Review: 'Force' lands a solid punch
If hardcore action is your thing, give Force a shot.
Film: Force
Director: Nishikant Kamat
Cast: John Abraham, Genelia D’souza, Vidyut Jamwal
Rating: ***½
Force has to be one of the worst marketed films of the year.
Promos, including a mushy song, one a horribly picturised Arabic-lyrics-driven music video, a shot of two brawny men going at each other, and the poster of a tattooed, gun-bearing John Abraham, don’t do any justice to the film.
Force is much more than that. Director Nishikant Kamat, who carries the baggage of having to deliver in a commercial set-up after two hard-hitting films -- Dombivali Fast (in Marathi) and Mumbai Meri Jaan -- takes up the challenge with gusto, and comes out a winner. Another in a string of remakes lately -- Singham, Ready, Bodyguard -- Kamat’s distinct touch makes Force somehow stand out in the crowd.
The film has all the ingredients you expect in a revenge-driven Hindi fillum -- a tough hero, his ladylove, a venom-inducing villain, romance, drama, etc. But Kamat’s sensibilities keep the film firmly grounded -- the occasional flights of fancy, notwithstanding -- and what you get is an intense, hardcore action thriller.
“You are the good cop, you do your job; I am the bad guy, I do mine,” says Vishnu (Vidyut) to ACP Yashwardhan (John) at one point. It’s like how most stories unfold, really. This tale of chor-police gets gory when the battle becomes personal. There are relationships involved, and at stake is the life of loves ones. Force is as much about Vishnu’s revenge as it is Yashwardhan’s. Two men, driven by rage, lash out at each other resulting in mayhem. Who wins? It’s tough to say.
The mood remains grim almost throughout the film, the tension on the surface, and the screenplay moves rapidly. The second half is watertight, and the drama is complemented by some raw action, made effective not just due to great choreography (Allan Amin), but the inherent intensity. Deft cinematography by Ayananka Bose helps.
There are at least five sequences in Force that stand out, one of them where the action takes place at four places at the same time, all of them flawlessly intertwined with each other. An antagonist that you wish no one messes with (Vidyut, impressive screen presence) only adds to the thrill. What’s a revenge drama without a villain you loathe!

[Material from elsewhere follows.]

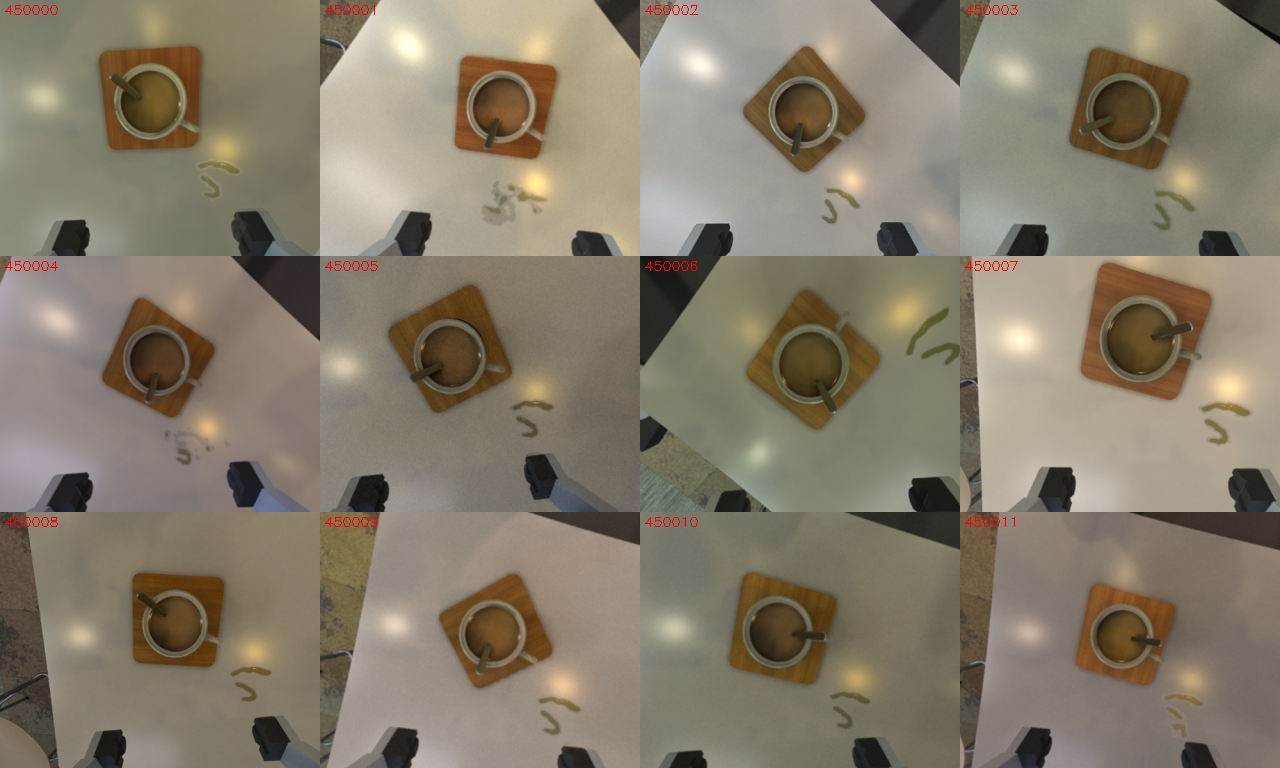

It’s the clichés that trouble. The romance between Yash and Maya (Genelia), an NGO worker smitten by the khadoos narcotics officer, is inconsistent, and you wonder how the two keep bumping into each other at malls all the time. The music video you saw in the promos is still as pissing off, and sticks out like a sore thumb in an otherwise taut film.
Genelia, charming as she is, bugs you with her constant “ACP sir” dialogues. John, on the other hand, comes across as believable, with Kamat exploiting whatever the actor has to offer to the hilt. He’s wooden, still, but somehow seems to be the right fit for the role.
What makes Force really tick is Kamat’s refreshing treatment of a formulaic action drama -- it’s like watching a ’90s Sunny Deol film, only with better screenplay and technique.
If hardcore action is your thing, give Force a shot. It lands quite the solid punch.